Lawrence returned to his family home in Middletown, Maryland at the end of October. Within the next month he received a letter from Colonel Bayler to return to his former regiment to assist Bayler at Petersburg, Virginia. Before leaving he married Anna Maria "Mary Anna" Beckenbaugh, in Middletown, Maryland.

==Life After the War==
Following his service in the war, he became ordained as a minister in the Methodist church. He married Anna Maria Beckenbaugh (Later went by Mary Ann Everhart) in April 1782 in Middletown, Frederick County, Maryland.

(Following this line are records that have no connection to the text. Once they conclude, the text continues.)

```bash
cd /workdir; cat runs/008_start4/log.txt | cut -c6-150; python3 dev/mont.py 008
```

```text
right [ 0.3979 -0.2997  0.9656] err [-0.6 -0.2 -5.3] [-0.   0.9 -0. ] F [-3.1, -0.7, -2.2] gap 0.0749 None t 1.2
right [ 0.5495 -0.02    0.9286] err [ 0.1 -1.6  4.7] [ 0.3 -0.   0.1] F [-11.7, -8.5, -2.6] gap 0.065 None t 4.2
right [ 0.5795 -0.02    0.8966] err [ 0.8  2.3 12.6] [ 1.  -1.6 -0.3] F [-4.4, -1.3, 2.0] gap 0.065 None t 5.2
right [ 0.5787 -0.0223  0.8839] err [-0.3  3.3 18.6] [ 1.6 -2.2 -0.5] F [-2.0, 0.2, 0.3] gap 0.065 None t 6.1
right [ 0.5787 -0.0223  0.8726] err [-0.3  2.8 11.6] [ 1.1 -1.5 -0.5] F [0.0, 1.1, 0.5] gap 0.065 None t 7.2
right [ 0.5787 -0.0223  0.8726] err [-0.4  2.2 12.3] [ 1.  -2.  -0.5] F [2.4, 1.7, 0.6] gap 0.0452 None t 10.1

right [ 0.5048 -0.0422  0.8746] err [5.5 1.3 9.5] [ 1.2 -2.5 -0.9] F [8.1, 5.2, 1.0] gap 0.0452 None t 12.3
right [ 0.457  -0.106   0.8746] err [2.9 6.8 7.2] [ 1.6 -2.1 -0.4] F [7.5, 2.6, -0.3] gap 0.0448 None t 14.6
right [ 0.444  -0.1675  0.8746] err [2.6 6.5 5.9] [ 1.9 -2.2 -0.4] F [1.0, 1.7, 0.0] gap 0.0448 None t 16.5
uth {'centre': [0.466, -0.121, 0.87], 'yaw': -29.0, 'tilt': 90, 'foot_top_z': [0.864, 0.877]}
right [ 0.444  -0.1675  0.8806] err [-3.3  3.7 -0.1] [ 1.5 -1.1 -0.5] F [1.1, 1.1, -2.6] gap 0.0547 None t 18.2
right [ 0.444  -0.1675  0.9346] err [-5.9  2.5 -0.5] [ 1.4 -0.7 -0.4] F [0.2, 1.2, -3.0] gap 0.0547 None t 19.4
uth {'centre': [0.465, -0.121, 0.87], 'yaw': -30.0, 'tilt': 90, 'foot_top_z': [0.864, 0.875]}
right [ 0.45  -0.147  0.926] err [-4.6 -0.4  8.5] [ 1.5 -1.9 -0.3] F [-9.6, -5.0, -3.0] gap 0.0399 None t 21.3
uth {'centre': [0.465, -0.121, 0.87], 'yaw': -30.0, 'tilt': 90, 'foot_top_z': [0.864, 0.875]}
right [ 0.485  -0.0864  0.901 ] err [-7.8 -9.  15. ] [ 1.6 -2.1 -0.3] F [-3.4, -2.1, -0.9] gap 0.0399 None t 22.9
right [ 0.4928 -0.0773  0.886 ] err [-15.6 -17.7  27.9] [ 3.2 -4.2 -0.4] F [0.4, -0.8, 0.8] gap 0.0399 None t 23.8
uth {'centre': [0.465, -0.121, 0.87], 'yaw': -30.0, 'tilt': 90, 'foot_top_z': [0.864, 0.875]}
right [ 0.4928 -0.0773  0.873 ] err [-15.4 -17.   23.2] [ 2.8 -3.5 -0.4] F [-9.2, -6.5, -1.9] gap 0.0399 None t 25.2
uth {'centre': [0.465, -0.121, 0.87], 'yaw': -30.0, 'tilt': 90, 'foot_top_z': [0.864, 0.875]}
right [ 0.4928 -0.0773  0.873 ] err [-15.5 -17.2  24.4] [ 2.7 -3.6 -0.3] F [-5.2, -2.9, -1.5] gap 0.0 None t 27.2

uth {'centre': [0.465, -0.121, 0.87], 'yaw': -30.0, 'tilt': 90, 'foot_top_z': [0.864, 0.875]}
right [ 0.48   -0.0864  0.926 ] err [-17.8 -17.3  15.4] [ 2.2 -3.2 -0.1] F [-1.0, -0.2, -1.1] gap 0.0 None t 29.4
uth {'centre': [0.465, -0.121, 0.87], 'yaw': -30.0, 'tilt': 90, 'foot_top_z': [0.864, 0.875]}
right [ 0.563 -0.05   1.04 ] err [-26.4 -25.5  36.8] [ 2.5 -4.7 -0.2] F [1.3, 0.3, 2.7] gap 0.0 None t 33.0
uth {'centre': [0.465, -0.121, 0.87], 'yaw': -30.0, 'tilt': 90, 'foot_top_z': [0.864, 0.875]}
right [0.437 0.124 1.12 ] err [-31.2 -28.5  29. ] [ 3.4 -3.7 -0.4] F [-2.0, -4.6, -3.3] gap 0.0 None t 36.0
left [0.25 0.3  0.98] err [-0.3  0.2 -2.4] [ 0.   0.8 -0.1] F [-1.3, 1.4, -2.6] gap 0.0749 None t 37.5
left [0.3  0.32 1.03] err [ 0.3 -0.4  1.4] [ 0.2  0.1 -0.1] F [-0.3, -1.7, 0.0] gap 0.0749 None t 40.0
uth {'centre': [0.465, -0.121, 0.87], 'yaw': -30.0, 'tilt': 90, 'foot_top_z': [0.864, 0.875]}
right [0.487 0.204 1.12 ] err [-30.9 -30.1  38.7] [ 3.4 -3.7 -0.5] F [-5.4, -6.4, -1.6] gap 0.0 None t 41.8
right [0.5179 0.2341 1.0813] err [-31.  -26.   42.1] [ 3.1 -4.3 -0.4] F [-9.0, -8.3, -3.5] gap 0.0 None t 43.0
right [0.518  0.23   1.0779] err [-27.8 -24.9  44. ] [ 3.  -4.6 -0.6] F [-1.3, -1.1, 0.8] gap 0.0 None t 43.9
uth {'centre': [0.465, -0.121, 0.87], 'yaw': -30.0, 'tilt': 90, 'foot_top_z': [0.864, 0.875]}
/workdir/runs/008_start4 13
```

To this union were born 10 Children, 9 of whom were listed in Sgt. Everhart's Pension : record and Will. They were

1. Wilhelm "William" Everhart (1783-1870) married Miss Nancy Lowden on 27 April 1821 in Jefferson County, Indiana

2. Elizabeth Everhart (B: 1784) married a Mr. Jackson and moved later to Indiana.

3. Jacob Everhart (1786-1854) married Miss Elizabeth "Lizzie" Tope on 5 June 1819 in Jefferson County, Ohio.

4. Mary Everhart (B: 1788)

5. Nancy Everhart (B: 1790)

6. Anna Margaret Everhart (1790-1870) married Reverend Thomas Larkin (Anna is not mentioned in Lawrence's will but Thomas is.)

7. Reverend John C. Everhart (1791-1860) possibly married Miss Mary Jane Jaques (1800-1833)

8. Catherine Everhart (1793- Bef. June 1839) married Joseph Nickum on 7 December 1815 in Frederick County, Maryland. Joseph and Catherine moved to Jefferson County, Indiana at the same time Elizabeth and Mr. Jackson did. Catherine would die in Madison, Jefferson County, Indiana leaving 9 children behind.

9. Sarah Ann Everhart (1796-1882) married Henry R. Smeltzer in Frederick County, Maryland.

10. George Everhart (B: 1798)

In 1833, Rev. Everhart retired to his home near Middletown, Maryland where he resided until his death on 2 August 1840.